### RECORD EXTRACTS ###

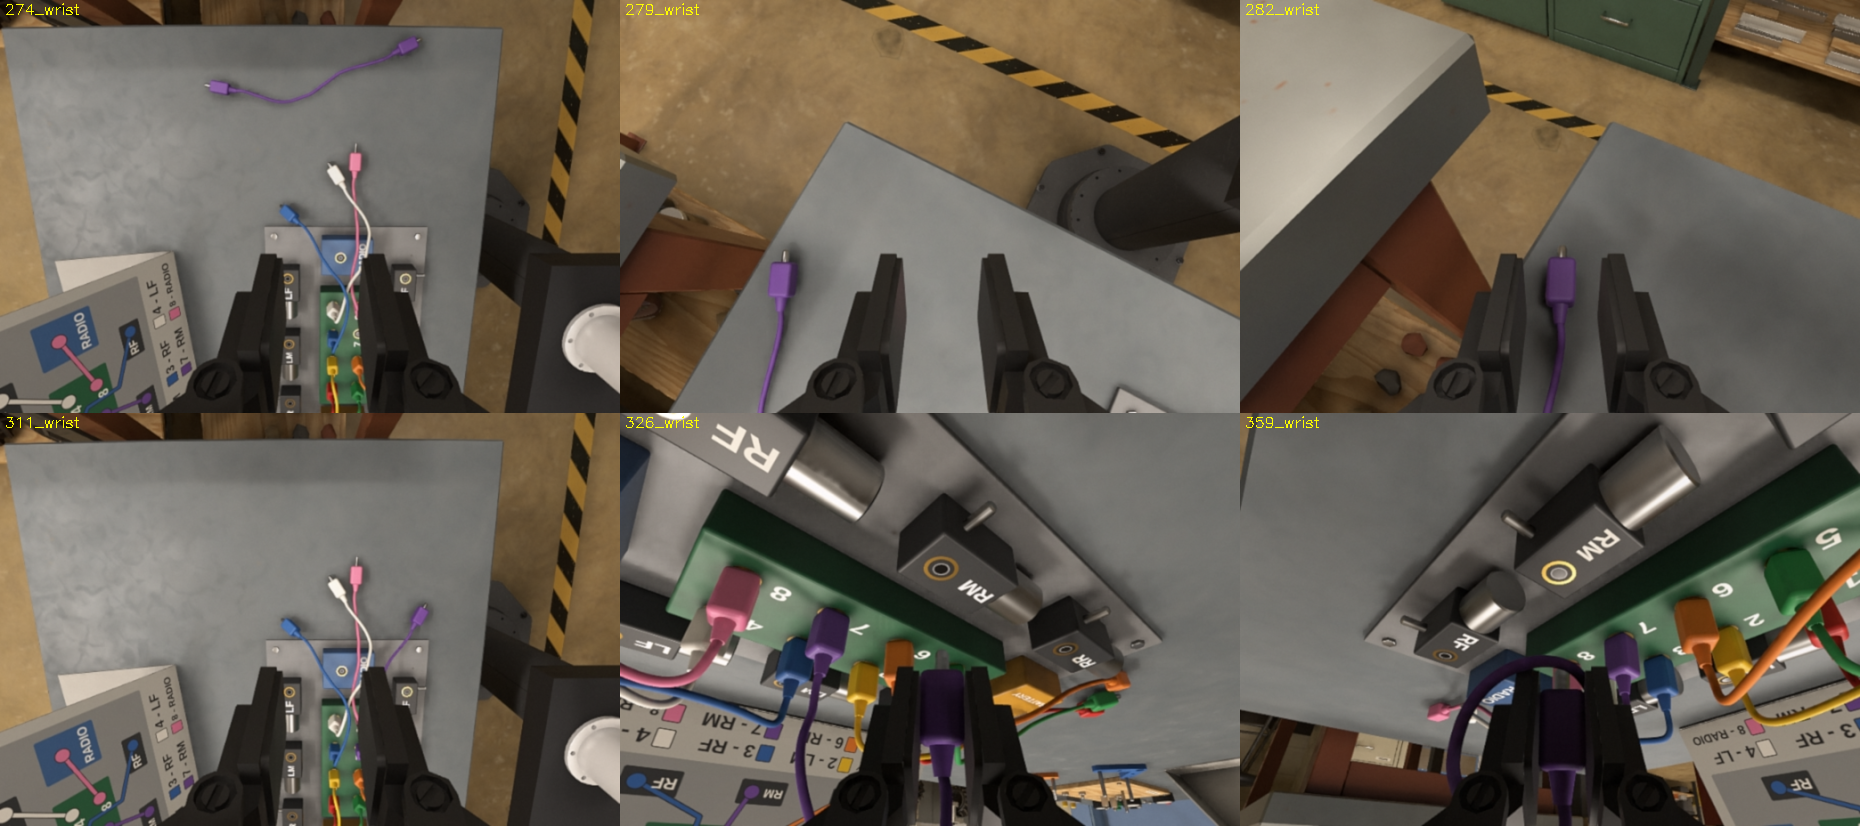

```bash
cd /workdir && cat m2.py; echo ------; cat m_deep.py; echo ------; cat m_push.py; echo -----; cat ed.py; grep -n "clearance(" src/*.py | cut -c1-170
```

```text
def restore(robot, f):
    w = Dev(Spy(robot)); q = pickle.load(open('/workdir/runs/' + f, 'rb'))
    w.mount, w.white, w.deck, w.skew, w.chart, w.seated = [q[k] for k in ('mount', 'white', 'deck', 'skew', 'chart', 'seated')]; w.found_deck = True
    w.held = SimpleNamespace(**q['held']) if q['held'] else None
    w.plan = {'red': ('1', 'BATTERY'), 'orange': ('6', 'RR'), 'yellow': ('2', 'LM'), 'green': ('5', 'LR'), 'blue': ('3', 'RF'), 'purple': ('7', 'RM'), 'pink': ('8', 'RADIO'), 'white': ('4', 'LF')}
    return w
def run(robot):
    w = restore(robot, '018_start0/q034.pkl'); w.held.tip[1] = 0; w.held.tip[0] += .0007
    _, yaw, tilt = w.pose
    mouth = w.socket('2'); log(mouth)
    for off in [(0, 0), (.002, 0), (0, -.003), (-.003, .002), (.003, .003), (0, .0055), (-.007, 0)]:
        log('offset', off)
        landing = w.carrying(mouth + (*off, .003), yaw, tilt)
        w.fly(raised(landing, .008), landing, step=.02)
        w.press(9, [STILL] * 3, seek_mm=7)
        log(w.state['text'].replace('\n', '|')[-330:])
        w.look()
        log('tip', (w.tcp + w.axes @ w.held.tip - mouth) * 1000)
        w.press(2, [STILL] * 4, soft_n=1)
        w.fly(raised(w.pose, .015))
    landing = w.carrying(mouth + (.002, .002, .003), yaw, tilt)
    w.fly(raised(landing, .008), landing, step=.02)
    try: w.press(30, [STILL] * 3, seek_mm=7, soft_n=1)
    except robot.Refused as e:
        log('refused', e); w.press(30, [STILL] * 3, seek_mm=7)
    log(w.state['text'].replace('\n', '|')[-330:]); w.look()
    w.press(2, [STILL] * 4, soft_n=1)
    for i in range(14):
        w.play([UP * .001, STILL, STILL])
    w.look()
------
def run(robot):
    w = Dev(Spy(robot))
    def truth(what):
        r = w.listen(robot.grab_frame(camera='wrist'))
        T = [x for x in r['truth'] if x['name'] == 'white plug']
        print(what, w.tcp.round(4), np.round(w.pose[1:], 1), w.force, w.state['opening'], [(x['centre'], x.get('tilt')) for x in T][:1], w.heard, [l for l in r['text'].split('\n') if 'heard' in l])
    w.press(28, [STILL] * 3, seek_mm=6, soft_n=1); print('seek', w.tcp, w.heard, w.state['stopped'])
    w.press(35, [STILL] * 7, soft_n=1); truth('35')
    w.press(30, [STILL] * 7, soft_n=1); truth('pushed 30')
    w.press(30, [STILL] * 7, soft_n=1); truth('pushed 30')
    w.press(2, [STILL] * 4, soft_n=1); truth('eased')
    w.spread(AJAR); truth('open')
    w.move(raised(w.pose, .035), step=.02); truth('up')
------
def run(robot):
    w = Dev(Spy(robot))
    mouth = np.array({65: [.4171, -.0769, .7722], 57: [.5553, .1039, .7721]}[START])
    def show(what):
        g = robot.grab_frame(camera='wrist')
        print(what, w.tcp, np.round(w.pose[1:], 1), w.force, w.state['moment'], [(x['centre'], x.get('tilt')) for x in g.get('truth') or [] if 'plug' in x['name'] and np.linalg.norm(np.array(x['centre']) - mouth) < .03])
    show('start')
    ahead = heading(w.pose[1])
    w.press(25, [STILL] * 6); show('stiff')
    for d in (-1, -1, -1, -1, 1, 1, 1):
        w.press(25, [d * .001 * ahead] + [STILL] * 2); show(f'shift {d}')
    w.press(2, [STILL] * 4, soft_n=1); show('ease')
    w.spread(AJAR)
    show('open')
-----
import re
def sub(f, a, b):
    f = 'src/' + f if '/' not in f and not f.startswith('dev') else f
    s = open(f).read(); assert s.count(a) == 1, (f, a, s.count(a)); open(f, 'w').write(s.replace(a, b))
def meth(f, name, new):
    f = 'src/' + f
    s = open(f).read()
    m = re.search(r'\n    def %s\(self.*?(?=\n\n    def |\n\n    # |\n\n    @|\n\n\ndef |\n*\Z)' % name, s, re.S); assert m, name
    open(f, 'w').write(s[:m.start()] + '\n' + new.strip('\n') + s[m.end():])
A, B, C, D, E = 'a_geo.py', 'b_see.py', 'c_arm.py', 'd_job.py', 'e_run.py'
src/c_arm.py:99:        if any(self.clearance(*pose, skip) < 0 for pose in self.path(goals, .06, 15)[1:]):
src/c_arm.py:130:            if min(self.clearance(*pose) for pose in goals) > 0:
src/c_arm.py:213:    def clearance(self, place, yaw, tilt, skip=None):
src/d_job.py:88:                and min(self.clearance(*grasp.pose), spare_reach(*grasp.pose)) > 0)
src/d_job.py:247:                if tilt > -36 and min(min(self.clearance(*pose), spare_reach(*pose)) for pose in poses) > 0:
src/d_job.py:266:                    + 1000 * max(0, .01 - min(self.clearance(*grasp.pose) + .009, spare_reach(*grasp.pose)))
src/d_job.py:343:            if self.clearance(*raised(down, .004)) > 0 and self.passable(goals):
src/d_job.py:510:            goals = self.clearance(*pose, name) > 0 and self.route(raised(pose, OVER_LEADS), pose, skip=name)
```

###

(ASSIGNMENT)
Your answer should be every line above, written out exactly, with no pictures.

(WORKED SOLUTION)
```bash
cd /workdir && cat m2.py; echo ------; cat m_deep.py; echo ------; cat m_push.py; echo -----; cat ed.py; grep -n "clearance(" src/*.py | cut -c1-170
```

```text
def restore(robot, f):
    w = Dev(Spy(robot)); q = pickle.load(open('/workdir/runs/' + f, 'rb'))
    w.mount, w.white, w.deck, w.skew, w.chart, w.seated = [q[k] for k in ('mount', 'white', 'deck', 'skew', 'chart', 'seated')]; w.found_deck = True
    w.held = SimpleNamespace(**q['held']) if q['held'] else None
    w.plan = {'red': ('1', 'BATTERY'), 'orange': ('6', 'RR'), 'yellow': ('2', 'LM'), 'green': ('5', 'LR'), 'blue': ('3', 'RF'), 'purple': ('7', 'RM'), 'pink': ('8', 'RADIO'), 'white': ('4', 'LF')}
    return w
def run(robot):
    w = restore(robot, '018_start0/q034.pkl'); w.held.tip[1] = 0; w.held.tip[0] += .0007
    _, yaw, tilt = w.pose
    mouth = w.socket('2'); log(mouth)
    for off in [(0, 0), (.002, 0), (0, -.003), (-.003, .002), (.003, .003), (0, .0055), (-.007, 0)]:
        log('offset', off)
        landing = w.carrying(mouth + (*off, .003), yaw, tilt)
        w.fly(raised(landing, .008), landing, step=.02)
        w.press(9, [STILL] * 3, seek_mm=7)
        log(w.state['text'].replace('\n', '|')[-330:])
        w.look()
        log('tip', (w.tcp + w.axes @ w.held.tip - mouth) * 1000)
        w.press(2, [STILL] * 4, soft_n=1)
        w.fly(raised(w.pose, .015))
    landing = w.carrying(mouth + (.002, .002, .003), yaw, tilt)
    w.fly(raised(landing, .008), landing, step=.02)
    try: w.press(30, [STILL] * 3, seek_mm=7, soft_n=1)
    except robot.Refused as e:
        log('refused', e); w.press(30, [STILL] * 3, seek_mm=7)
    log(w.state['text'].replace('\n', '|')[-330:]); w.look()
    w.press(2, [STILL] * 4, soft_n=1)
    for i in range(14):
        w.play([UP * .001, STILL, STILL])
    w.look()
------
def run(robot):
    w = Dev(Spy(robot))
    def truth(what):
        r = w.listen(robot.grab_frame(camera='wrist'))
        T = [x for x in r['truth'] if x['name'] == 'white plug']
        print(what, w.tcp.round(4), np.round(w.pose[1:], 1), w.force, w.state['opening'], [(x['centre'], x.get('tilt')) for x in T][:1], w.heard, [l for l in r['text'].split('\n') if 'heard' in l])
    w.press(28, [STILL] * 3, seek_mm=6, soft_n=1); print('seek', w.tcp, w.heard, w.state['stopped'])
    w.press(35, [STILL] * 7, soft_n=1); truth('35')
    w.press(30, [STILL] * 7, soft_n=1); truth('pushed 30')
    w.press(30, [STILL] * 7, soft_n=1); truth('pushed 30')
    w.press(2, [STILL] * 4, soft_n=1); truth('eased')
    w.spread(AJAR); truth('open')
    w.move(raised(w.pose, .035), step=.02); truth('up')
------
def run(robot):
    w = Dev(Spy(robot))
    mouth = np.array({65: [.4171, -.0769, .7722], 57: [.5553, .1039, .7721]}[START])
    def show(what):
        g = robot.grab_frame(camera='wrist')
        print(what, w.tcp, np.round(w.pose[1:], 1), w.force, w.state['moment'], [(x['centre'], x.get('tilt')) for x in g.get('truth') or [] if 'plug' in x['name'] and np.linalg.norm(np.array(x['centre']) - mouth) < .03])
    show('start')
    ahead = heading(w.pose[1])
    w.press(25, [STILL] * 6); show('stiff')
    for d in (-1, -1, -1, -1, 1, 1, 1):
        w.press(25, [d * .001 * ahead] + [STILL] * 2); show(f'shift {d}')
    w.press(2, [STILL] * 4, soft_n=1); show('ease')
    w.spread(AJAR)
    show('open')
-----
import re
def sub(f, a, b):
    f = 'src/' + f if '/' not in f and not f.startswith('dev') else f
    s = open(f).read(); assert s.count(a) == 1, (f, a, s.count(a)); open(f, 'w').write(s.replace(a, b))
def meth(f, name, new):
    f = 'src/' + f
    s = open(f).read()
    m = re.search(r'\n    def %s\(self.*?(?=\n\n    def |\n\n    # |\n\n    @|\n\n\ndef |\n*\Z)' % name, s, re.S); assert m, name
    open(f, 'w').write(s[:m.start()] + '\n' + new.strip('\n') + s[m.end():])
A, B, C, D, E = 'a_geo.py', 'b_see.py', 'c_arm.py', 'd_job.py', 'e_run.py'
src/c_arm.py:99:        if any(self.clearance(*pose, skip) < 0 for pose in self.path(goals, .06, 15)[1:]):
src/c_arm.py:130:            if min(self.clearance(*pose) for pose in goals) > 0:
src/c_arm.py:213:    def clearance(self, place, yaw, tilt, skip=None):
src/d_job.py:88:                and min(self.clearance(*grasp.pose), spare_reach(*grasp.pose)) > 0)
src/d_job.py:247:                if tilt > -36 and min(min(self.clearance(*pose), spare_reach(*pose)) for pose in poses) > 0:
src/d_job.py:266:                    + 1000 * max(0, .01 - min(self.clearance(*grasp.pose) + .009, spare_reach(*grasp.pose)))
src/d_job.py:343:            if self.clearance(*raised(down, .004)) > 0 and self.passable(goals):
src/d_job.py:510:            goals = self.clearance(*pose, name) > 0 and self.route(raised(pose, OVER_LEADS), pose, skip=name)
```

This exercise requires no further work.